Setelah memastikan semuanya aman, saya ke ruangan dosen di gedung Media Tower. Saya buka loker tempat saya biasa meletakkan dokumen. Isinya ada makalah, tugas-tugas, atau esainya mahasiswa yang harus saya nilai. Lalu saya bawa juga seluruh dokumen penting. Tak ada yang saya sisakan.

Cerita Tentang Covid-19
Ruang dosen yang dirindu

Bahkan berkas-berkas penting seperti surat tugas, SK mengajar, dll yang biasanya saya titip di ruang administrasi, hari itu saya ambil semuanya.

Tampilan saya hari itu sudah seperti upik abu deh 🤣. Cupu banget karena bawa dokumen banyak.

Sore yang indah di Gading Serpong

Jam 15.00 WIB, saya masih santai naik Bus Premium rute Gading Serpong-MRT Lebak Bulus, tanpa pakai masker. Bebas lepas seperti hari-hari sebelumnya. Saya menikmati pemandangan sambil leyeh-leyeh dalam bus yang kosong. Penumpangnya hanya saya, satu orang dosen senior, dan satu mahasiswa.

Saya turun di halte yang biasanya. Lalu karena hari masih siang, saya nongkrong dulu di cafe sebentar. Sambil minum es kopi, sambil membaca tugas-tugas mahasiswa, juga membalas WA terkait pekerjaan saya di luar kampus.

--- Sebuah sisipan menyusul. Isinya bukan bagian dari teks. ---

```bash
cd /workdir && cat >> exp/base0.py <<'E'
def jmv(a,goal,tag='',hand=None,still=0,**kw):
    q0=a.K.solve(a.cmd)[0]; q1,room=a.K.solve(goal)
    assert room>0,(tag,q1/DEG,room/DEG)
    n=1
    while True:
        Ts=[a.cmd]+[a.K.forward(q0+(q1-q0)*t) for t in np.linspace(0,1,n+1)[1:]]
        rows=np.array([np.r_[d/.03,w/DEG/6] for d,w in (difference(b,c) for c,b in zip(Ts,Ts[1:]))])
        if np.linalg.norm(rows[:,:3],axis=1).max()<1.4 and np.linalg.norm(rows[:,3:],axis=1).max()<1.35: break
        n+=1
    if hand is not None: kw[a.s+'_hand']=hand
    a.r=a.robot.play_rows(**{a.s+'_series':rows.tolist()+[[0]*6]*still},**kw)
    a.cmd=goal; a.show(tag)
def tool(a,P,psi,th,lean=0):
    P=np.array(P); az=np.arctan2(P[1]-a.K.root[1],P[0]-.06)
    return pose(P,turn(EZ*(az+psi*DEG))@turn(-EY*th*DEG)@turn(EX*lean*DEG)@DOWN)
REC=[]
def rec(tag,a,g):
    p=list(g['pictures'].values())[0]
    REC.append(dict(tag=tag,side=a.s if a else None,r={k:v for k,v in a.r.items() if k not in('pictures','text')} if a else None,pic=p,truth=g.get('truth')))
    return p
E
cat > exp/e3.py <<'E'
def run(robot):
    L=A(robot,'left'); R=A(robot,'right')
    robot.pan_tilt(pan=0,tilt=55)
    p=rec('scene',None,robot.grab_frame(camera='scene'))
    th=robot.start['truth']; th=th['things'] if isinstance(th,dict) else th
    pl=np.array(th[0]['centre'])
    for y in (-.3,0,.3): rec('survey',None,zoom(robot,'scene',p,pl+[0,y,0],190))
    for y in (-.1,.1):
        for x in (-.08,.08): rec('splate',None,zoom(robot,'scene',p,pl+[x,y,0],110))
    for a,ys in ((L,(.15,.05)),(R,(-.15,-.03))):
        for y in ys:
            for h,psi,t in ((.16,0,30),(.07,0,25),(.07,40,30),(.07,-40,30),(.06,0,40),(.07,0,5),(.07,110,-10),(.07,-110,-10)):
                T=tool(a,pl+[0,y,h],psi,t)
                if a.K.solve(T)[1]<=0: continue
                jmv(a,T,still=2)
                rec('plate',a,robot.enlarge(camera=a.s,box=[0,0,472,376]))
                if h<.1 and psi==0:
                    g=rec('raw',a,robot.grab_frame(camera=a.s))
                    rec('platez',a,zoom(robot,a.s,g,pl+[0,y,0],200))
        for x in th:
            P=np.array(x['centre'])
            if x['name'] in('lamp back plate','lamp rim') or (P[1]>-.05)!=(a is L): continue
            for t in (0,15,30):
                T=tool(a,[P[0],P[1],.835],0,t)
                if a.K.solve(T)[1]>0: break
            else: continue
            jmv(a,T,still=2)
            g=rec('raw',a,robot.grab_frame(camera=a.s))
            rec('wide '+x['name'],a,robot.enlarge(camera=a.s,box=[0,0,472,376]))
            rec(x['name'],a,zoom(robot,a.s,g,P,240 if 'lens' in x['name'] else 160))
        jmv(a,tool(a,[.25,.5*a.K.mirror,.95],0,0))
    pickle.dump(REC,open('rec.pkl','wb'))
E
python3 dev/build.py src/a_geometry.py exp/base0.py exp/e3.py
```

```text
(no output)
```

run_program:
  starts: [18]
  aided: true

Ya, kesibukan saya saat itu masih full offline. Sehingga aneka dokumen harus saya selesaikan, saya rekap, dan saya setorkan ke kantor. Setelahnya, saya juga harus meeting secara offline di sebuah hotel bintang 5 di Bandung, Bogor, Depok, atau Jakarta.

Jadwal saya masih sama. Senin-Selasa mengajar. Rabu-Minggu tugas di Kemenristekdikti (Sekarang Kemendikbud). Rutinitas yang barangkali sudah saya jalani bertahun-tahun belakangan.

Sabtu-Minggu bersamamu sudah lewat, diganti malam Jumat #apasih…

Baca juga: Suka duka jadi Staf Ahli di Kemenristekdikti

Awal Mula Cerita Tentang Covid-19, Ketika Protokol Kesehatan Mulai diterapkan di Kampus

9 Maret 2020, begitu turun dari mobil, saya lihat di pintu masuk kampus sudah ada thermometer otomatis. Lalu hand sanitizer ada dimana-mana, bahkan mau naik lift pun diabsen oleh pak satpam. Akhirnya karena saya hampir terlambat, saya memilih naik tangga ke Lantai 8. FYI, saat itu saya pakai heels 5 senti kakaaa….

Saat saya baru saja duduk di kelas, saya dapat email dari kampus yang isinya, larangan pergi ke luar negeri. Jika saya tetap keluar negeri, maka saya tidak diperbolehkan mengajar selama 14 hari. Harus karantina dulu. Syalalala…saya sudah mau ke Singapura padahal dalam waktu dekat.

Paspor siap.

Tiket siap.

Ke Bandung, Kota yang terindah

12 Maret 2020, saya ke Bandung sambil ngecek Marni Notonegoro Hadiningrat’s Farm. Nah, pas lagi keliling ala juragan desa, tiba-tiba handphone saya ramai notifikasi (tumben saya dapet sinyal). Ada beberapa grup yang belakangnya namanya sama. Mitigasi Covid-19.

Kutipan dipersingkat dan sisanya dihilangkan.